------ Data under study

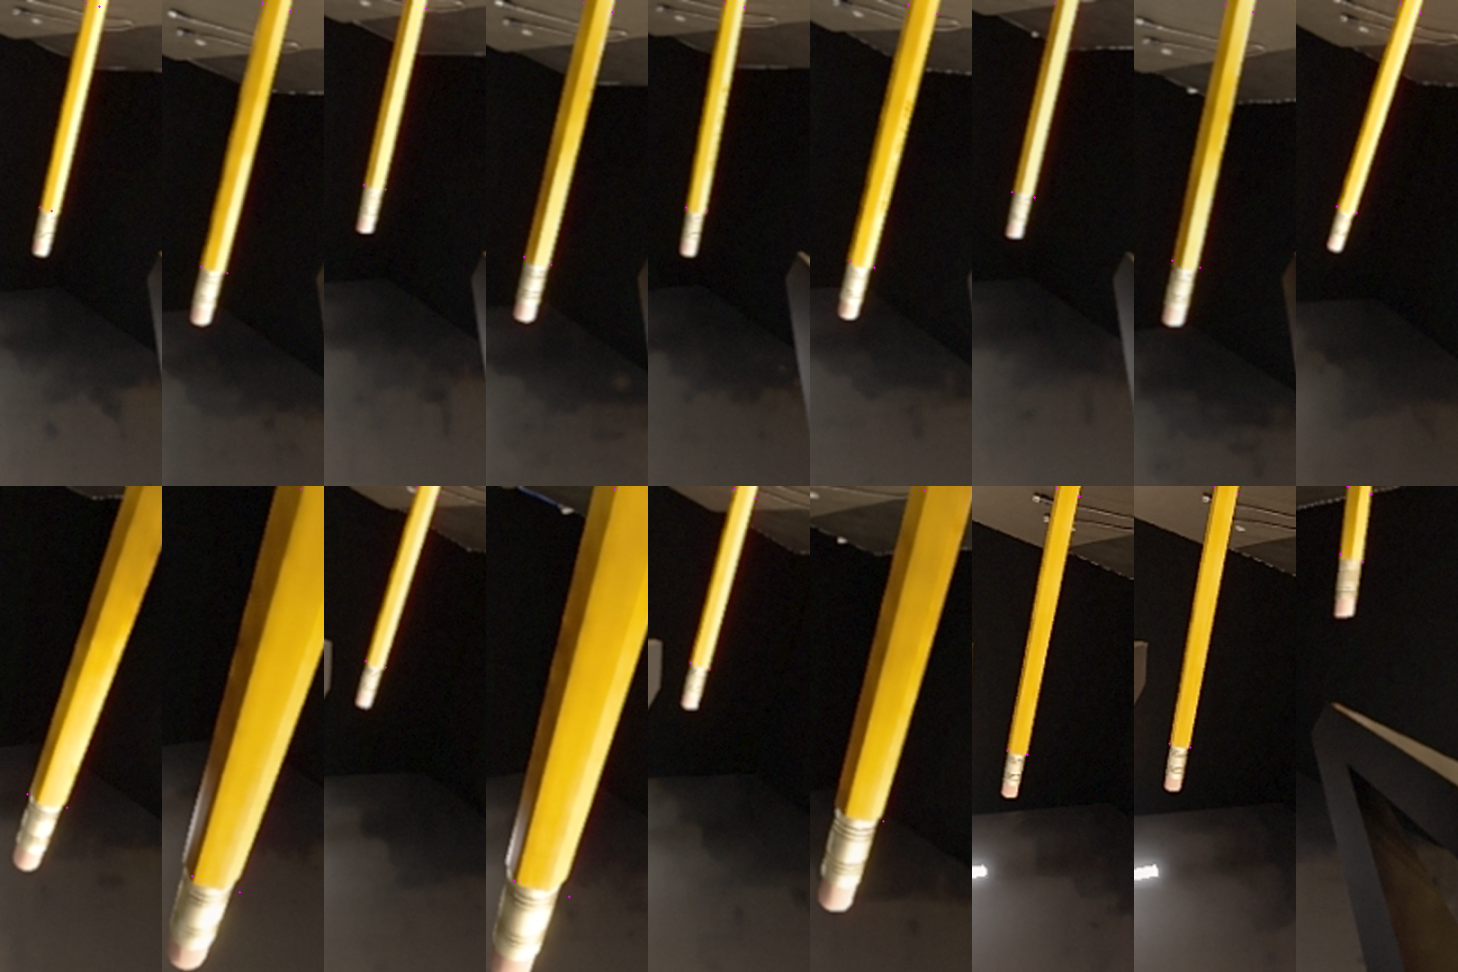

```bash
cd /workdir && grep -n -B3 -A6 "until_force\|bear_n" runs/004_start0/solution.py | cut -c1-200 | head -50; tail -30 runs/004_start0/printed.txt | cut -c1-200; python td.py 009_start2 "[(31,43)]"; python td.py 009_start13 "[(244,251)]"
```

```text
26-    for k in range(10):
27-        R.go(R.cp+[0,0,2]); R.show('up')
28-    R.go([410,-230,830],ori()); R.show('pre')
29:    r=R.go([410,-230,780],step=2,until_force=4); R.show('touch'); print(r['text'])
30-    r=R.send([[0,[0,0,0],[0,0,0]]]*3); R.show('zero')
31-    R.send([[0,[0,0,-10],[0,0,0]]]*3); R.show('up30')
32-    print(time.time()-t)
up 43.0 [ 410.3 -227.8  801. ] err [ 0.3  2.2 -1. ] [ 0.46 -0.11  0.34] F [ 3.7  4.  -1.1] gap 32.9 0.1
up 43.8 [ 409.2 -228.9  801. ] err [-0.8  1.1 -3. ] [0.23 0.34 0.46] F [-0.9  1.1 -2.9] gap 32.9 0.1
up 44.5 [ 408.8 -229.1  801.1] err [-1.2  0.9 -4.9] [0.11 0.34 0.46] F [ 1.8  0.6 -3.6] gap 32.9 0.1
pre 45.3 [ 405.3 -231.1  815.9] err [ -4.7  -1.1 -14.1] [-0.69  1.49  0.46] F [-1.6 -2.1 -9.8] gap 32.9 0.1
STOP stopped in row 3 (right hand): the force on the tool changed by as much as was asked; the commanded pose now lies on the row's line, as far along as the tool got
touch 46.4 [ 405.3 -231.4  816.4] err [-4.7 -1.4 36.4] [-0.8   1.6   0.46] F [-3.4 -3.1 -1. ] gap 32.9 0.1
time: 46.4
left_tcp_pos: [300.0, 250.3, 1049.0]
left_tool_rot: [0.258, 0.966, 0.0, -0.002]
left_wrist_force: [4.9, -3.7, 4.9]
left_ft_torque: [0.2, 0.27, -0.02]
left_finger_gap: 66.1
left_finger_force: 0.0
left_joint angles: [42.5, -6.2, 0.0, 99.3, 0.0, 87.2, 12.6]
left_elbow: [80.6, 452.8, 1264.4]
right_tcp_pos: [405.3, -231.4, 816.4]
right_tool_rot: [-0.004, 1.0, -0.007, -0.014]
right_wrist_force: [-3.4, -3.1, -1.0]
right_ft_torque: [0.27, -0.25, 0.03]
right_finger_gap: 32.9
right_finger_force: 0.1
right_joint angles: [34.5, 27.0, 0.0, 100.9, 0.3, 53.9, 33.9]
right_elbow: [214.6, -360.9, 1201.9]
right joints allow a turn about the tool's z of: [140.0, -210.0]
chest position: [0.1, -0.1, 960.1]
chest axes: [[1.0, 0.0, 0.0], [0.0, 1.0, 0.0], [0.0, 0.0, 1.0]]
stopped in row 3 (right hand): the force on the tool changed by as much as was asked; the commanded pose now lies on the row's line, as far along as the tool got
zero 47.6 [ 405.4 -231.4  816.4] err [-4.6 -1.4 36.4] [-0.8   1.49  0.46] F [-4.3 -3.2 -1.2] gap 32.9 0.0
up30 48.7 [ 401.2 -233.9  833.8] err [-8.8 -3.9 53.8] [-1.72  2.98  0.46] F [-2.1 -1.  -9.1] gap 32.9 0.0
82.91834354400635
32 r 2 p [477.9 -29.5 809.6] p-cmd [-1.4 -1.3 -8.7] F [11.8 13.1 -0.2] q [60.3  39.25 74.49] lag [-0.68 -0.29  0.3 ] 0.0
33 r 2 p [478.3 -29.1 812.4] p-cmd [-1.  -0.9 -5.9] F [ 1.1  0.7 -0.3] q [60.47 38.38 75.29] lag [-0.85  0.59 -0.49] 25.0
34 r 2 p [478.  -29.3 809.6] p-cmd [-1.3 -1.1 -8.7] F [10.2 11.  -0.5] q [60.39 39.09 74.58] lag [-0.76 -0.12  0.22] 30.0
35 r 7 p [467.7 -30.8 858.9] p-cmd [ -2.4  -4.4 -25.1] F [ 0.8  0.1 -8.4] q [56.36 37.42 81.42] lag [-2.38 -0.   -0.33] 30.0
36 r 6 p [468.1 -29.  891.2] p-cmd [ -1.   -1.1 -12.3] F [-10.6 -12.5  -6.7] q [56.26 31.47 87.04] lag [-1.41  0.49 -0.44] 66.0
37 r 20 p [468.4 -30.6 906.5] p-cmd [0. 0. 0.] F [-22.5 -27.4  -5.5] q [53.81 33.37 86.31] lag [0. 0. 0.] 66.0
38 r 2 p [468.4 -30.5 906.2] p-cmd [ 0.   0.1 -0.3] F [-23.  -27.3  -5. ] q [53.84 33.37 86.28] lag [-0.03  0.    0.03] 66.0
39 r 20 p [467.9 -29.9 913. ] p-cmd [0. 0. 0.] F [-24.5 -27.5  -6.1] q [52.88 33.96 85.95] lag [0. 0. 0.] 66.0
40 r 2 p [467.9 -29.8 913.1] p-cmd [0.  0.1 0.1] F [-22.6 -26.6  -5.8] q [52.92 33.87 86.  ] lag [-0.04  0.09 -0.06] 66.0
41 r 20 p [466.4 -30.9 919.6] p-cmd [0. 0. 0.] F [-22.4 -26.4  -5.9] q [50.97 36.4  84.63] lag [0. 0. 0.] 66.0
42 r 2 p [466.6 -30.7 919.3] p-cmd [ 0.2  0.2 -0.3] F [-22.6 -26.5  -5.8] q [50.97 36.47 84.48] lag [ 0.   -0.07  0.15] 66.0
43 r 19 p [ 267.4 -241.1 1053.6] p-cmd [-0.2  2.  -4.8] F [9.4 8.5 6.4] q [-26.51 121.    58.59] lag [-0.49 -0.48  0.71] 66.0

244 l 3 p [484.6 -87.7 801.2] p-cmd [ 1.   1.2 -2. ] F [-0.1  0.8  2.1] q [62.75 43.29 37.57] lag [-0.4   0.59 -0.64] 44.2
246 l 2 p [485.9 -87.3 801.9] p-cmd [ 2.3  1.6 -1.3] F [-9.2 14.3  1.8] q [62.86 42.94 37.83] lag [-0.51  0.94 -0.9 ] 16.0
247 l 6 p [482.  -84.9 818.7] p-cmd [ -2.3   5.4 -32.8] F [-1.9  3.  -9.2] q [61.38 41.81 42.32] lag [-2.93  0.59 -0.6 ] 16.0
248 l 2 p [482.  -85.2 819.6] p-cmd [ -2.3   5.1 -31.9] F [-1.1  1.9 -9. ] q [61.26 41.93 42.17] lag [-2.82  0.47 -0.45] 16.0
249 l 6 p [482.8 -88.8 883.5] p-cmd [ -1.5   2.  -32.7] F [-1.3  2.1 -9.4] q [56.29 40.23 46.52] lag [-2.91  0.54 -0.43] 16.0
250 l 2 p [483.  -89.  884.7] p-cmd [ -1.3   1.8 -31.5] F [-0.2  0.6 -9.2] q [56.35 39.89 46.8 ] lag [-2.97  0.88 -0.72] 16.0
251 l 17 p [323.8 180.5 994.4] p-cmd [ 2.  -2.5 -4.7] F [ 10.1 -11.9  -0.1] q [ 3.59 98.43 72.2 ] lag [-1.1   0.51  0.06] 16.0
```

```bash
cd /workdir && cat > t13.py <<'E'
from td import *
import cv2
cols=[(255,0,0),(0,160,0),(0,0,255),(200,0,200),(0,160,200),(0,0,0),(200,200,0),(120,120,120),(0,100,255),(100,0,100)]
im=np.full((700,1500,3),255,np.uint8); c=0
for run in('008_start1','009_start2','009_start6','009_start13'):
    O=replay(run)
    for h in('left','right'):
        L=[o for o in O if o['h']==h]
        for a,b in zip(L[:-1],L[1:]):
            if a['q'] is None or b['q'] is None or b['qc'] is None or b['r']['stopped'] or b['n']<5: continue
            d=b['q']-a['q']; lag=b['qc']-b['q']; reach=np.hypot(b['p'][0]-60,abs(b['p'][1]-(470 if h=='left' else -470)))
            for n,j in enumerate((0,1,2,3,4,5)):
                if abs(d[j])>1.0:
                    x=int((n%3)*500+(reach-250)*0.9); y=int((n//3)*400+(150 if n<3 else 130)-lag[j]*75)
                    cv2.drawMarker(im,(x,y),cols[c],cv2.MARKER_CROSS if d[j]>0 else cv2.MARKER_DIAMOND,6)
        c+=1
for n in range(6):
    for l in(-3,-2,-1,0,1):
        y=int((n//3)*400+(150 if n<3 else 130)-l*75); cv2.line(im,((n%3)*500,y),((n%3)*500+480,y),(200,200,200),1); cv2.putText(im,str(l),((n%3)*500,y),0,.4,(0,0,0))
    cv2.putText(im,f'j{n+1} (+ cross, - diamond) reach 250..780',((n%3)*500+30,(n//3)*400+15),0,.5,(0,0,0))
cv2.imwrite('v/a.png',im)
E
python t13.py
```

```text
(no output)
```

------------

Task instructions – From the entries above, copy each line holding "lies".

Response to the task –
STOP stopped in row 3 (right hand): the force on the tool changed by as much as was asked; the commanded pose now lies on the row's line, as far along as the tool got
stopped in row 3 (right hand): the force on the tool changed by as much as was asked; the commanded pose now lies on the row's line, as far along as the tool got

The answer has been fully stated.